Plusieurs microbes appartenant au phylum Bacteroidetes, tels que Prevotella copri et Bacteroides espèces, n’étaient pas corrélés à une région particulière. Eubactérie rectale et Faecalibacterium prausnitzii sont deux microbes principaux associés à un état pathologique spécifique. Oscillibactérie sp. ER4, Fusicatenibacter saccharivorans, Blautia faecis, Romboutsia timonensiset Hadrus anérostipes sont des microbes essentiels liés à la physiologie de l’hôte.
conclusion
L’analyse basée sur RExMap présente plusieurs limites, notamment sa capacité de cartographie réduite des espèces microbiennes présentes dans des niches avec peu de souches, telles que les écosystèmes aquatiques et du sol. De plus, il existe une limitation dans la cartographie des microbes dépourvus de séquence 16S complète ou génomique. Cependant, la base de données RExMap est continuellement mise à jour par les utilisateurs finaux en ajoutant de nouveaux génomes microbiens selon la disponibilité.
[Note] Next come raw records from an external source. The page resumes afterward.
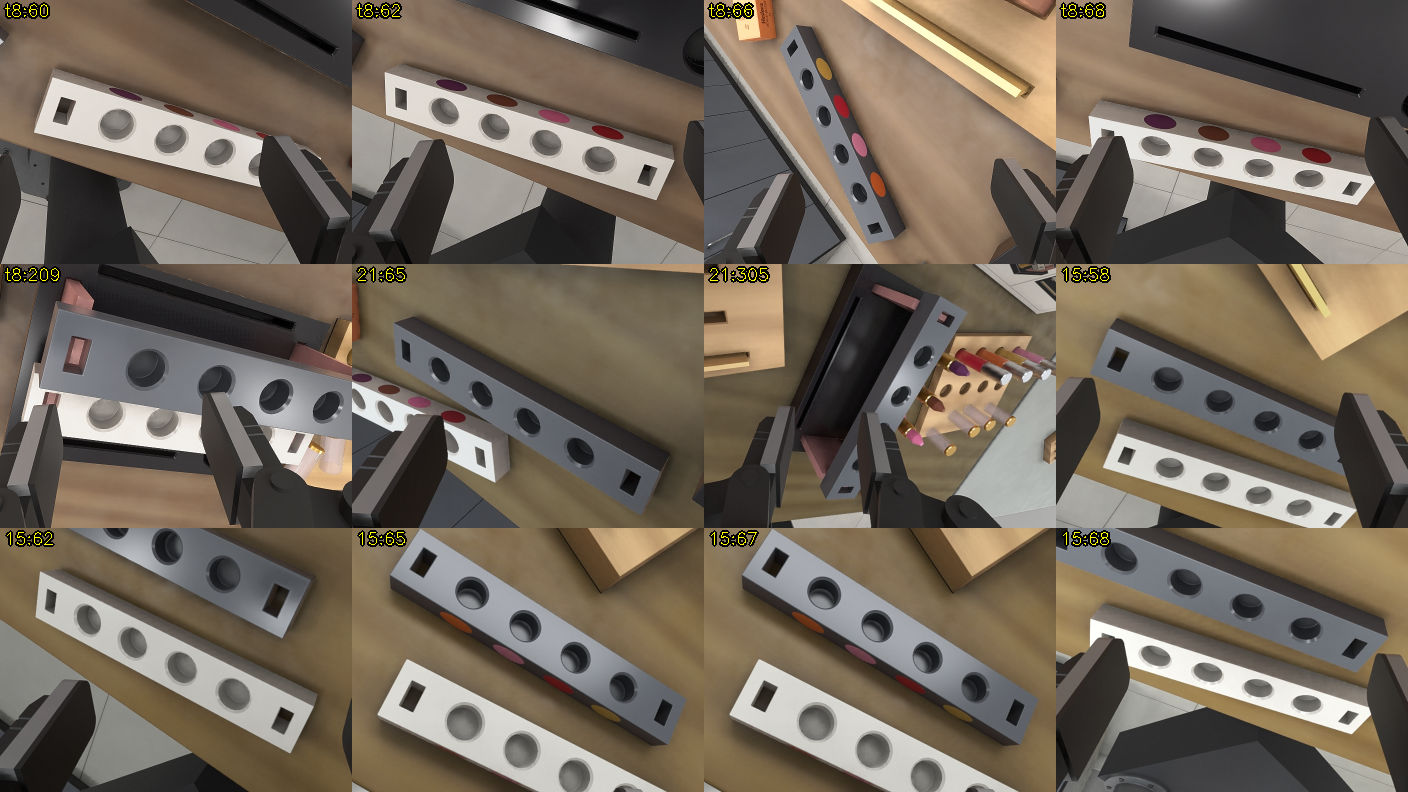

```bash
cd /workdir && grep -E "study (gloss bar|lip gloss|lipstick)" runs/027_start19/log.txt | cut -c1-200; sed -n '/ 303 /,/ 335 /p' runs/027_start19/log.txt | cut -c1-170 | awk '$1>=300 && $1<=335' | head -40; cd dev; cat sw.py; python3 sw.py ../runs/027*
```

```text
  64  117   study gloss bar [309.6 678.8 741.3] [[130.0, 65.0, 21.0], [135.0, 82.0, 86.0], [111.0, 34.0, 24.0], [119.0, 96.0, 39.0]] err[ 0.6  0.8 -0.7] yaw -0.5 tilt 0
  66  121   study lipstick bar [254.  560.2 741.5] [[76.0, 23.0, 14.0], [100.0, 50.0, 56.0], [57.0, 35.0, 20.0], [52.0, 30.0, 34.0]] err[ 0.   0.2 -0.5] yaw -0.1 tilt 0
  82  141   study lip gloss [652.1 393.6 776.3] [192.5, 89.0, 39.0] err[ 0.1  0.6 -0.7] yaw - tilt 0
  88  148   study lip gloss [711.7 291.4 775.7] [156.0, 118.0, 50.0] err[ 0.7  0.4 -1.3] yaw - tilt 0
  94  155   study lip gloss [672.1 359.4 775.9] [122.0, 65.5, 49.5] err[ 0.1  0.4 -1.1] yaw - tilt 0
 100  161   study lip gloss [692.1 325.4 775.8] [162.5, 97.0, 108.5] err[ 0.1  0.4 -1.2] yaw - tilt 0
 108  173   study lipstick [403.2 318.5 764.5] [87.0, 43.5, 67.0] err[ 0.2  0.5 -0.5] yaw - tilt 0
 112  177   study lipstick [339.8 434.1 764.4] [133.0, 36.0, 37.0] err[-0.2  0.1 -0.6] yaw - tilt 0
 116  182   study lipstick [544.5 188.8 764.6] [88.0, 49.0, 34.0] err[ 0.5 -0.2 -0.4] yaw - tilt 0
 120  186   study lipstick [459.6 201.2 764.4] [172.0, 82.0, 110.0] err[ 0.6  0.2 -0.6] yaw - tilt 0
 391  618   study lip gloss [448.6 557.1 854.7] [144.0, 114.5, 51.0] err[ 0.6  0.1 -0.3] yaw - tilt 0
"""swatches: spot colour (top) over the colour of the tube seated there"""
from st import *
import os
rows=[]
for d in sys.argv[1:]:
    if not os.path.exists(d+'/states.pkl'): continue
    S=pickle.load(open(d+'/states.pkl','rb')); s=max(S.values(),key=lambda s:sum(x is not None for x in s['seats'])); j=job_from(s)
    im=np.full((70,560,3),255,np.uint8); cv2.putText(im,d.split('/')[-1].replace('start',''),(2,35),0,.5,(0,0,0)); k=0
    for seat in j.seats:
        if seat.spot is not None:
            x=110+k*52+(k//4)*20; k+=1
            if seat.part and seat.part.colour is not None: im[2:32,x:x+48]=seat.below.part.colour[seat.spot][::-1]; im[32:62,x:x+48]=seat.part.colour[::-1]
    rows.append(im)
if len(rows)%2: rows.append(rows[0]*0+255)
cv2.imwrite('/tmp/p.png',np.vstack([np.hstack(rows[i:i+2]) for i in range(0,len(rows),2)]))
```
L’étude actuelle a conclu que les microbes intestinaux humains se séparent entre les régions occidentalisées et non occidentalisées. Des espèces et des souches microbiennes distinctes ont été identifiées qui sont uniques à des régions géographiques particulières. De plus, un ensemble de microbes de base ont été découverts au niveau des espèces qui sont communément partagées par les humains, indépendamment du mode de vie, de l’environnement ou des régions géographiques. Ces microbes sont généralement établis à la naissance et sont associés au métabolisme nutritionnel.